Write off Ja­pan at your peril

Record low in­ter­est rates could prove at­trac­tive

Finweek English Edition - - MONEYCLINIC - MARC ASH­TON marca@fin­media24.com

WHILE CHINA WAS all the rage in 2010 there’s grow­ing sup­port for its for­got­ten Asian cousin Ja­pan. United States and Ja­panese stocks have been out of favour over the past few years as the so-called emerg­ing mar­kets and BRIC – Brazil, Rus­sia, In­dia and China – have taken cen­tre stage and at­tracted high lev­els of in­flows into their eq­uity mar­kets, which has pushed up the av­er­age price of eq­ui­ties while de­vel­oped com­pa­nies op­er­at­ing in de­vel­oped mar­kets have been largely ig­nored.

China re­cently raised its lend­ing rates in an at­tempt to cool high lev­els of bor­row­ing that’s driv­ing ram­pant growth in the re­gion, and mar­ket ex­perts be­lieve at least an­other two in­creases are on the cards this year. By con­trast, the US and Ja­pan are trad­ing at record low rates as they try to en­cour­age spend­ing and bor­row­ing to stim­u­late their economies.

Gold­man Sachs has tipped the Nikkei to de­liver more than 20% in its top trades for 2011, point­ing out it will be a nat­u­ral ben­e­fi­ciary of the im­proved in­dus­trial cy­cle.

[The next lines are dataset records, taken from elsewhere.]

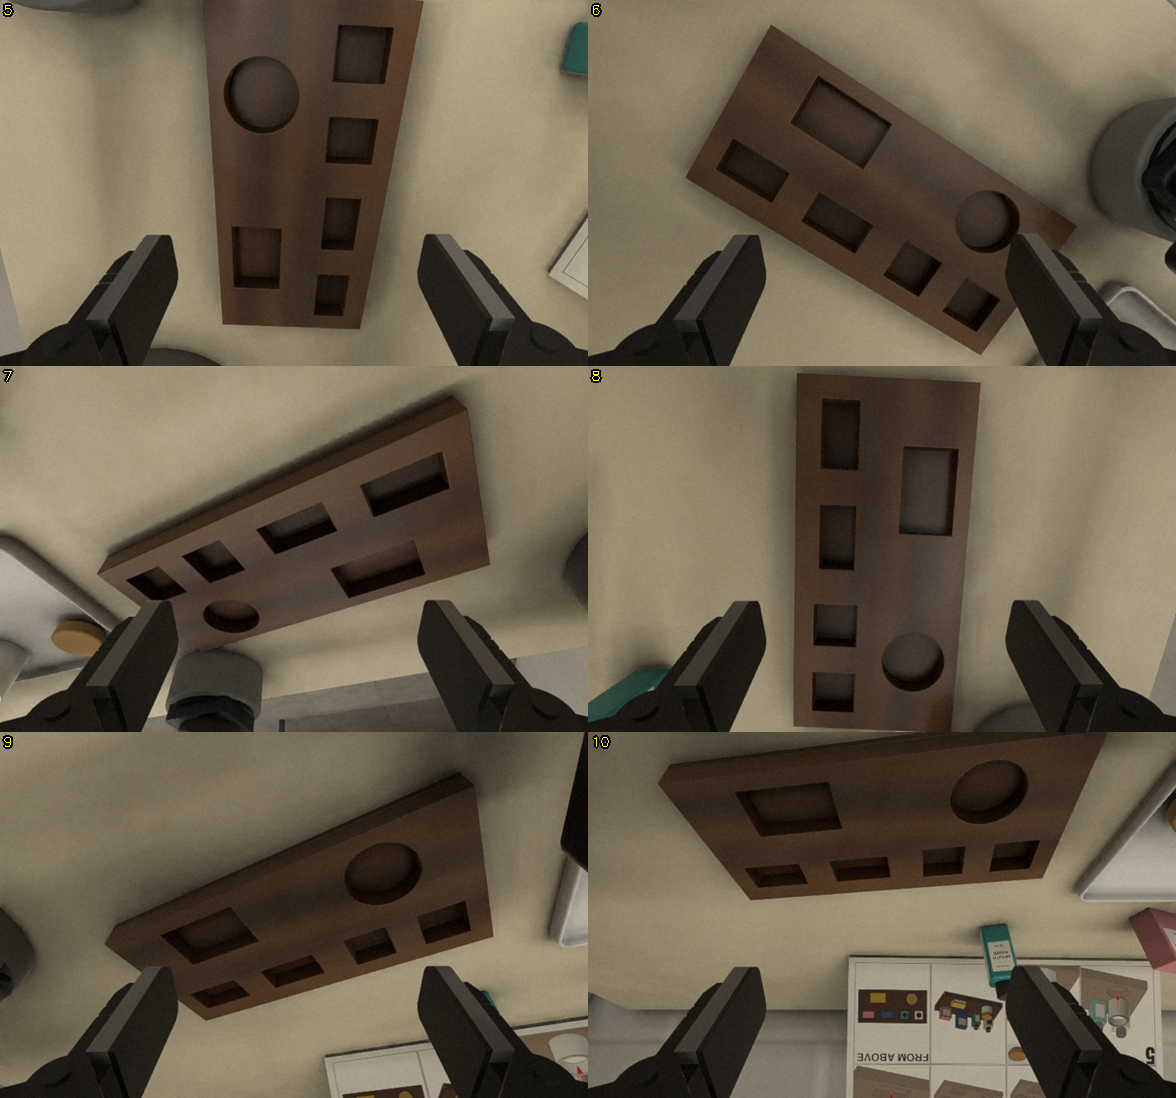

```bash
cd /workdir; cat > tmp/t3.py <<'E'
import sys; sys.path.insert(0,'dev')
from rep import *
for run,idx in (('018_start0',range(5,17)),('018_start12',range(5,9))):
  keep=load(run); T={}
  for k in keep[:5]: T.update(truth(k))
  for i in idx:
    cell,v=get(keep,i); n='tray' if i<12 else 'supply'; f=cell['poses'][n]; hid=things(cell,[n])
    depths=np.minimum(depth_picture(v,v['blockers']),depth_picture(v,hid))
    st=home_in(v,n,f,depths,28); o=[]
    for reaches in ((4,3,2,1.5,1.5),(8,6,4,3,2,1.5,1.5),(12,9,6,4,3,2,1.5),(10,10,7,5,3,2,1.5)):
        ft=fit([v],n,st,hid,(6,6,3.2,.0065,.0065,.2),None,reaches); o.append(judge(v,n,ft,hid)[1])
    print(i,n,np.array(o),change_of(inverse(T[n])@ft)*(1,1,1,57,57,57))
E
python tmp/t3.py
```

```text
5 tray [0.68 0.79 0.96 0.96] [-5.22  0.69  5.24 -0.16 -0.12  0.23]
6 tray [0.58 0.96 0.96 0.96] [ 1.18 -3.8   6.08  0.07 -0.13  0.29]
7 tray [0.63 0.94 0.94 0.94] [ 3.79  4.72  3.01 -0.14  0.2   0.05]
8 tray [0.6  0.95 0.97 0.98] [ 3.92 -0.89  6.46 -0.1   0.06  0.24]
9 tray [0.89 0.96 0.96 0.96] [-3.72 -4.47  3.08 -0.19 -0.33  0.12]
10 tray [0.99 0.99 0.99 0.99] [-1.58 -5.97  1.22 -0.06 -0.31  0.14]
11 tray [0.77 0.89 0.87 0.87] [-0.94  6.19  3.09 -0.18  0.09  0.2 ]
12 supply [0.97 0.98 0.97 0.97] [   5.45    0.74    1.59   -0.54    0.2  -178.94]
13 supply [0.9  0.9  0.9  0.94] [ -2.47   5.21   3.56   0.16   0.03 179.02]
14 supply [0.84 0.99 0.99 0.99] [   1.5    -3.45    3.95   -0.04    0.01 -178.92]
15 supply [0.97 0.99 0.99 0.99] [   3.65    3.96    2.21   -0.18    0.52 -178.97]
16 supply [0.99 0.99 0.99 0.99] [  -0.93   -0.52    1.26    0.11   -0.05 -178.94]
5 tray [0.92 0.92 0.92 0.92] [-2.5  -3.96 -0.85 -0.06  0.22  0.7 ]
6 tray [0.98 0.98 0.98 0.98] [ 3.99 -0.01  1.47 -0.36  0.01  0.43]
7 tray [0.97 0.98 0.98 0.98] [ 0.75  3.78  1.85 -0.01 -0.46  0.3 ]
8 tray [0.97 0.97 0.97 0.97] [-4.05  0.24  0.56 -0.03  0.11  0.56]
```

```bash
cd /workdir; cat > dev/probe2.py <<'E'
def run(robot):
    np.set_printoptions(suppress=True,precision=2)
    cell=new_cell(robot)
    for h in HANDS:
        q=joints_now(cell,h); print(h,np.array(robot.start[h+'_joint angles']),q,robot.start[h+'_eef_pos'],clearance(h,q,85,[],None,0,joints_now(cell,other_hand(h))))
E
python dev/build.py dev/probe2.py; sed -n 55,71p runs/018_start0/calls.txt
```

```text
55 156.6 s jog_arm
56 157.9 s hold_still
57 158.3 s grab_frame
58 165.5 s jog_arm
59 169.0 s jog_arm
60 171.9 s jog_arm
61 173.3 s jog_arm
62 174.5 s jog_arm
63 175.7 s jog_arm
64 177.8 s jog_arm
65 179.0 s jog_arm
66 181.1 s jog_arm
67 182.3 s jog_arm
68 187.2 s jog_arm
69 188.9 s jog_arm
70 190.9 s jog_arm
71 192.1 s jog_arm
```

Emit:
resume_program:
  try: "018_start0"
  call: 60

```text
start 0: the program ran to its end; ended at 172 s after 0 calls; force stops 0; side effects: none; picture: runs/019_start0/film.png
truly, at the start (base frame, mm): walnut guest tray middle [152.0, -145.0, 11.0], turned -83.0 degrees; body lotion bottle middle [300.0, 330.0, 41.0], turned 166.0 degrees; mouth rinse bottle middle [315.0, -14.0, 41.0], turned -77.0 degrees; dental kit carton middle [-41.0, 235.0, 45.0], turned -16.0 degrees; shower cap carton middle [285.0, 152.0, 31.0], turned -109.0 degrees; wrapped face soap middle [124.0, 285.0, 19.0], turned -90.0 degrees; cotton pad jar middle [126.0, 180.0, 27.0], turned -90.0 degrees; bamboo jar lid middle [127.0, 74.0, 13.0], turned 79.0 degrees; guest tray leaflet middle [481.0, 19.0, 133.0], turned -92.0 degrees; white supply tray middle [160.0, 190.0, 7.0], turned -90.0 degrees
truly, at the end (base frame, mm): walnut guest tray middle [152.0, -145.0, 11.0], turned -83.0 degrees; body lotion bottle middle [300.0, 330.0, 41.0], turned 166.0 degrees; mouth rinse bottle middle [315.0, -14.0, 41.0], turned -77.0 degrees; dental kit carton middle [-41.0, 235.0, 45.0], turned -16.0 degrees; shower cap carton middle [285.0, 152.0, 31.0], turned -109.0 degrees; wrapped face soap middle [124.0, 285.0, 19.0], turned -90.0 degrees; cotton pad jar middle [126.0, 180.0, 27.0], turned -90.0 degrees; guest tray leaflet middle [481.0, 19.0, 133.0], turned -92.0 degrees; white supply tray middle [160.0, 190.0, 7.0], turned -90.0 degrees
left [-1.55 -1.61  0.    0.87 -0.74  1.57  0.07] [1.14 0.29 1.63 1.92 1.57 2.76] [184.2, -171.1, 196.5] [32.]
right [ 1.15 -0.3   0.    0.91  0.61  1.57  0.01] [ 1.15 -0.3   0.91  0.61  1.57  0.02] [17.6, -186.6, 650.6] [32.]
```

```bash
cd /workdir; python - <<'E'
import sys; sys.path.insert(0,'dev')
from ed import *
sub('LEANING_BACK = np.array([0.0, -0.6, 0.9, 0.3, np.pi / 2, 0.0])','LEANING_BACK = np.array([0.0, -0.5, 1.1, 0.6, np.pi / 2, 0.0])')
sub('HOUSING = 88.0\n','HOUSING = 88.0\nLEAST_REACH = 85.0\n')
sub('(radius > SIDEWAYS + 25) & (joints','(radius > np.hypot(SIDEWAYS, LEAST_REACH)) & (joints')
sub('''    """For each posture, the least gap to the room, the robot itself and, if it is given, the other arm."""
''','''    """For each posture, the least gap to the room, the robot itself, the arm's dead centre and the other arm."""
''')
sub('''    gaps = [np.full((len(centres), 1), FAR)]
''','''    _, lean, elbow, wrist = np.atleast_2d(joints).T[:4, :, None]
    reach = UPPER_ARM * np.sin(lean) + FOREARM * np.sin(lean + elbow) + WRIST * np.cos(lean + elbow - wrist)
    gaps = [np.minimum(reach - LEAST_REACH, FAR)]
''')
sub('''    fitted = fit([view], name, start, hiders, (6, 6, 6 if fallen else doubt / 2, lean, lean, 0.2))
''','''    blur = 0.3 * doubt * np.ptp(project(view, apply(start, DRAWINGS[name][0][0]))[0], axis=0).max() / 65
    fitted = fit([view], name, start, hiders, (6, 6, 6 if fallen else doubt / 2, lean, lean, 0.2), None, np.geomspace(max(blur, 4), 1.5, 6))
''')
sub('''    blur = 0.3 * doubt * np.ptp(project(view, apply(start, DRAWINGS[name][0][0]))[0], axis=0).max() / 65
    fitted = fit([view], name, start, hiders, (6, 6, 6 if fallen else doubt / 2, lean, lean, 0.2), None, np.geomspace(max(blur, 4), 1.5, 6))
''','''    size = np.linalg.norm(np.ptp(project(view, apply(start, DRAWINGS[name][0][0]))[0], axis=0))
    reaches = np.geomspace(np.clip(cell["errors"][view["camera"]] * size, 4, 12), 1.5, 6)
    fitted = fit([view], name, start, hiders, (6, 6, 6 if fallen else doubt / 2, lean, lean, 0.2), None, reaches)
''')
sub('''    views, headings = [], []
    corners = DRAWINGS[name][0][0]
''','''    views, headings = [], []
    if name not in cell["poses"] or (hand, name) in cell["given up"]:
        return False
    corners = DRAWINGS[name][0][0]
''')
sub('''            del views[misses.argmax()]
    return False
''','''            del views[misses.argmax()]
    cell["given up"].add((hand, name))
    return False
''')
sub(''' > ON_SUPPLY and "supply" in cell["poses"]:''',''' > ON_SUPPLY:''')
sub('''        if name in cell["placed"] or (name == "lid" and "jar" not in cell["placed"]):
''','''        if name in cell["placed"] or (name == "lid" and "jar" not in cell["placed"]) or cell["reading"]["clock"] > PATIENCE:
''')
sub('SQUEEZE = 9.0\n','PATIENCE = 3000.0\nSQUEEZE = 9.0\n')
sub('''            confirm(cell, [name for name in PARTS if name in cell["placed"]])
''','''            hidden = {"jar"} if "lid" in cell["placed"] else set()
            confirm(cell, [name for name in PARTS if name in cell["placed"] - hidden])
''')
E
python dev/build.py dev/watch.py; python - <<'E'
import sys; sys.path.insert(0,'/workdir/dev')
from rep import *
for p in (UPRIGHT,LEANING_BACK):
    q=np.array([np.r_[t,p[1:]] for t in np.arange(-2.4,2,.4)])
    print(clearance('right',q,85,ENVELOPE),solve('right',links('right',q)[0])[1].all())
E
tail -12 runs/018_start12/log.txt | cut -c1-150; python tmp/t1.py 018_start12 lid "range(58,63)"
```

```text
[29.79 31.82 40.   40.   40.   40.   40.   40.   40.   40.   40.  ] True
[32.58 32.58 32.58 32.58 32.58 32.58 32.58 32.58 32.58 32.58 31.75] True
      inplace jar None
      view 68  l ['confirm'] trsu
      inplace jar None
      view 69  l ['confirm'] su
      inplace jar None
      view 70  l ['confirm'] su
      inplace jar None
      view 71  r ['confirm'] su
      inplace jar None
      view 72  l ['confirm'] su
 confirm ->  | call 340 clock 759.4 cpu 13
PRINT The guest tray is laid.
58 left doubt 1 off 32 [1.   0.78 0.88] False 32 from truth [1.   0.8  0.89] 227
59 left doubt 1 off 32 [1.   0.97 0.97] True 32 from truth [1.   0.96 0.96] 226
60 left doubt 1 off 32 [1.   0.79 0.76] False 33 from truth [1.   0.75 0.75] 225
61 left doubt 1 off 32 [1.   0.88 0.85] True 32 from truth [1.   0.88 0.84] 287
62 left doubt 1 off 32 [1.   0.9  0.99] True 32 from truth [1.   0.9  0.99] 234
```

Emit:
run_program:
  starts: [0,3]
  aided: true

The firm noted: “We ex­pect a pickup in GDP growth in the ad­vanced economies through the year and even more clearly into 2012, led by the US but vis­i­ble also in Canada, Bri­tain and Ja­pan.”

In a re­cent note to clients, Adrian Clay­ton – CEO of PSG Alphen As­set Man­age­ment – was also ex­tolling the virtues of in­vest­ing in Ja­pan. Clay­ton noted Ja­pan boasts very high lev­els of tech­no­log­i­cal so­phis­ti­ca­tion, with its ser­vices sec­tor ac­count­ing for 75% of GDP. It’s one of the lead­ing na­tions in sci­en­tific re­search, with 700 000 re­searchers mak­ing use of the third largest re­search and devel­op­ment bud­gets – $130bn – in the world, plus be­ing the world leader in fun­da­men­tal sci­en­tific re­search. It’s also the world leader in ro­bot­ics and of the Forbes Global 2000 list, rep­re­sent­ing the world’s largest com­pa­nies, Ja­pan con­trib­utes 326.

But the prob­lem with the Ja­panese story is that the Nikkei is now trad­ing at a quar­ter of the value it traded at in 1989 and has largely gone side­ways for the past 20 years. With an av­er­age div­i­dend yield of 2%, that hasn’t been par­tic­u­larly at­trac­tive to in­vestors by any mea­sure.

There are very few pure Ja­panese plays South African in­vestors can use to gain ex­po­sure to the re­gion, with the Deutsche Bank Ja­panese X-Tracker be­ing front of mind. This ex­change-traded fund, which in­vestors are able to par­tic­i­pate in from as lit­tle as R300/month, gives ac­cess to the MSCI Ja­pan in­dex, which con­tains around 400 listed Ja­panese busi­nesses. The draw­back of the X-Tracker is that it’s a rand price tool that’s been neg­a­tively im­pacted by the ap­pre­ci­at­ing rand, some­thing that’s hurt the prod­uct since list­ing.

While most of the other ma­jor as­set man­agers of­fer gen­eral Asian funds, Stan­lib does have its off­shore Ja­pan Fund, which it launched in 1997 and in­vestors can par­tic­i­pate in it from $2 500. Over the past five years the fund has lost around 48%, with an an­nual man­age­ment charge of 1,3% plus an up­front fee of a max­i­mum of 5,5% thrown into the mix. It’s im­por­tant to con­sider these fees when tak­ing a view on the Nikkei, as an in­vestor would need sig­nif­i­cant out­per­for­mance to make up these charges.

Ja­pan may have been a burial ground for in­vestors over the past two decades but there are signs in­ter­est in the re­gion is again perking up and if you be­lieve the in­dus­trial econ­omy is now start­ing to tick up, then now might be the time to ac­quire ex­po­sure to the re­gion.